Deeply Wounded + Immensely Grateful
It has been a month since my mom suddenly passed away. The world is very different from here.
It was a shock for my family because there wasn’t much sign of anything. One moment she was in good health busy with her passion projects and daily routines - the next she was in a coma at the hospital on life support. It was a severe brain aneurism, and although machines could keep her alive, that’s not what she wanted. So we let her go.
I feel as if I’ve lived thousands of years and several lifetimes in this one month.
I wrote one friend:
I have been in touch with my mother’s soul throughout the process. Which assures me she is well and all is well. My human self is just sad and grieving and waves of it move through me day by day, moment by moment. Surrounded by other times of feeling otherwise normal, with maybe a heightened sensitivity. I just don’t care about things the way I used to. At the same time I care even more. I feel immensely grateful and deeply wounded at the same time.
At the same time.
Grounded in my self and my sense of divine perfection and knowing everything is absolutely ok. And crushed and lost and lonely and sad and missing her all together at the same time.
I flew back to New York to be with my family. I stopped working on my businesses. I stopped posting on social media. I started listening intently.
I knew from experience and from my work as a healer that if I avoided or pushed away or tried to bypass any of this grief or shock or worry or anger or sorrow that it would get stuck somewhere in my system and body and it would bring disease now or later and take even longer to move through. I knew if I just let it be here and flow through me like the wind through the trees - like clouds through the sky - they would show themselves and be felt intensely - like summer thunderstorms - and then pass on and through in their time.

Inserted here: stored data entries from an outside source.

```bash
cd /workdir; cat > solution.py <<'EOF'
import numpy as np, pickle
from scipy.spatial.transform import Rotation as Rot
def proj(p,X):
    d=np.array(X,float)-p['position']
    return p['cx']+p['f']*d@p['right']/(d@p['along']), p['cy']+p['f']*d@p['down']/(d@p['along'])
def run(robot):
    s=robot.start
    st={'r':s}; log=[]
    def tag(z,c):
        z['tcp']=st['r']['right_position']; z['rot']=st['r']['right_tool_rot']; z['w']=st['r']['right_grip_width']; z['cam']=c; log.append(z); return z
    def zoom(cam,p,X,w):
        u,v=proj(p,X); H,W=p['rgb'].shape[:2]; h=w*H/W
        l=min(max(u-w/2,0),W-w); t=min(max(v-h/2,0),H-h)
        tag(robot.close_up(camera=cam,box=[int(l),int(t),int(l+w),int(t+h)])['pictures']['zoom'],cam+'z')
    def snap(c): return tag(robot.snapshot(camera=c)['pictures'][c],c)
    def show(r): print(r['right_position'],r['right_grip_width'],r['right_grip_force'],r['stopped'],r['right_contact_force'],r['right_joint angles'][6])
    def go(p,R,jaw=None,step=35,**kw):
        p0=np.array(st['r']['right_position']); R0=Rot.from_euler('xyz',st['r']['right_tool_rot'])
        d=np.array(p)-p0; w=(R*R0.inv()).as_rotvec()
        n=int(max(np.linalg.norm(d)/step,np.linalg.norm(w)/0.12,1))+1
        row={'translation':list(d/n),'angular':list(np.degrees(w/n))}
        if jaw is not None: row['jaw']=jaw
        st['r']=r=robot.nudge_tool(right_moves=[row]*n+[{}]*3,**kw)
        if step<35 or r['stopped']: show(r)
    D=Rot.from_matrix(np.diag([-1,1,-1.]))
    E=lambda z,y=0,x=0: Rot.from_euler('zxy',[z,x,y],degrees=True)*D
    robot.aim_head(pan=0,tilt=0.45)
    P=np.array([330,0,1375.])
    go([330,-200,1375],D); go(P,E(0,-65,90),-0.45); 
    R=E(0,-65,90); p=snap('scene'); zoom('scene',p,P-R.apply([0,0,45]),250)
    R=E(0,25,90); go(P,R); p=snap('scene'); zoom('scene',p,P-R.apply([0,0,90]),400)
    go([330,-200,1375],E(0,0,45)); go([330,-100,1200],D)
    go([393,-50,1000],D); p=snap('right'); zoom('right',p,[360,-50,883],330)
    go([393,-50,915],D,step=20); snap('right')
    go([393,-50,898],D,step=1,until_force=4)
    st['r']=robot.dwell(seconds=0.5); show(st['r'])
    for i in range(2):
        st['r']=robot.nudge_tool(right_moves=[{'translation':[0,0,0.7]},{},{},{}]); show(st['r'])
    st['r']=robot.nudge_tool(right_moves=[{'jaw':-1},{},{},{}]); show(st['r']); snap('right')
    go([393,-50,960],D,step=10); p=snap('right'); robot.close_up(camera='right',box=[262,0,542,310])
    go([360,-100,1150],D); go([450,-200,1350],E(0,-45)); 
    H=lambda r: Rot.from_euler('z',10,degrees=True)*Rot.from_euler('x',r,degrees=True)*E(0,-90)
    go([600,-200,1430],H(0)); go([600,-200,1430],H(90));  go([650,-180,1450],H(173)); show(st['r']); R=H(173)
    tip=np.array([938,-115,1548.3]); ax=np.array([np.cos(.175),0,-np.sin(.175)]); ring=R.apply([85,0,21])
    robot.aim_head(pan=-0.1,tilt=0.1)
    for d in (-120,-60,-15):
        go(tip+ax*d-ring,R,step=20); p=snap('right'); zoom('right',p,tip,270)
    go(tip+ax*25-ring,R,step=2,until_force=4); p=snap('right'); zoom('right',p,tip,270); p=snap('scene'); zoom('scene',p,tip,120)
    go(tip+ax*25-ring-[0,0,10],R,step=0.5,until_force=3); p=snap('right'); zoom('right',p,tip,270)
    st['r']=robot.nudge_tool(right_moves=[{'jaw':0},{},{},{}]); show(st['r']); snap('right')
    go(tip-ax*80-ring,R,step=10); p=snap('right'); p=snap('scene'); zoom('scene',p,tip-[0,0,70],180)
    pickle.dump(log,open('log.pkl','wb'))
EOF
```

I knew that no emotion, however intense, can overwhelm or overpower who I truly am.
So I stopped everything except the essentials. And I started breathing. Feeling. Allowing my own grief, my timing. Showing up for my family. And showing up for myself more than ever before.
In this month of thousands of years I have and am still receiving so much. Masters, healers, inner guidance and a deep unshakeable connection with truth have been my spine. The mountains, the land, the waters, the sun and earth my legs and feet. Time and space my body, kindness and gentleness my hands. Wise and caring friends my shoulders. I rest my face on my cat’s belly and listen to her purr. My heart is sore and sometimes light, sometimes heavy, and so very open. Cracked open.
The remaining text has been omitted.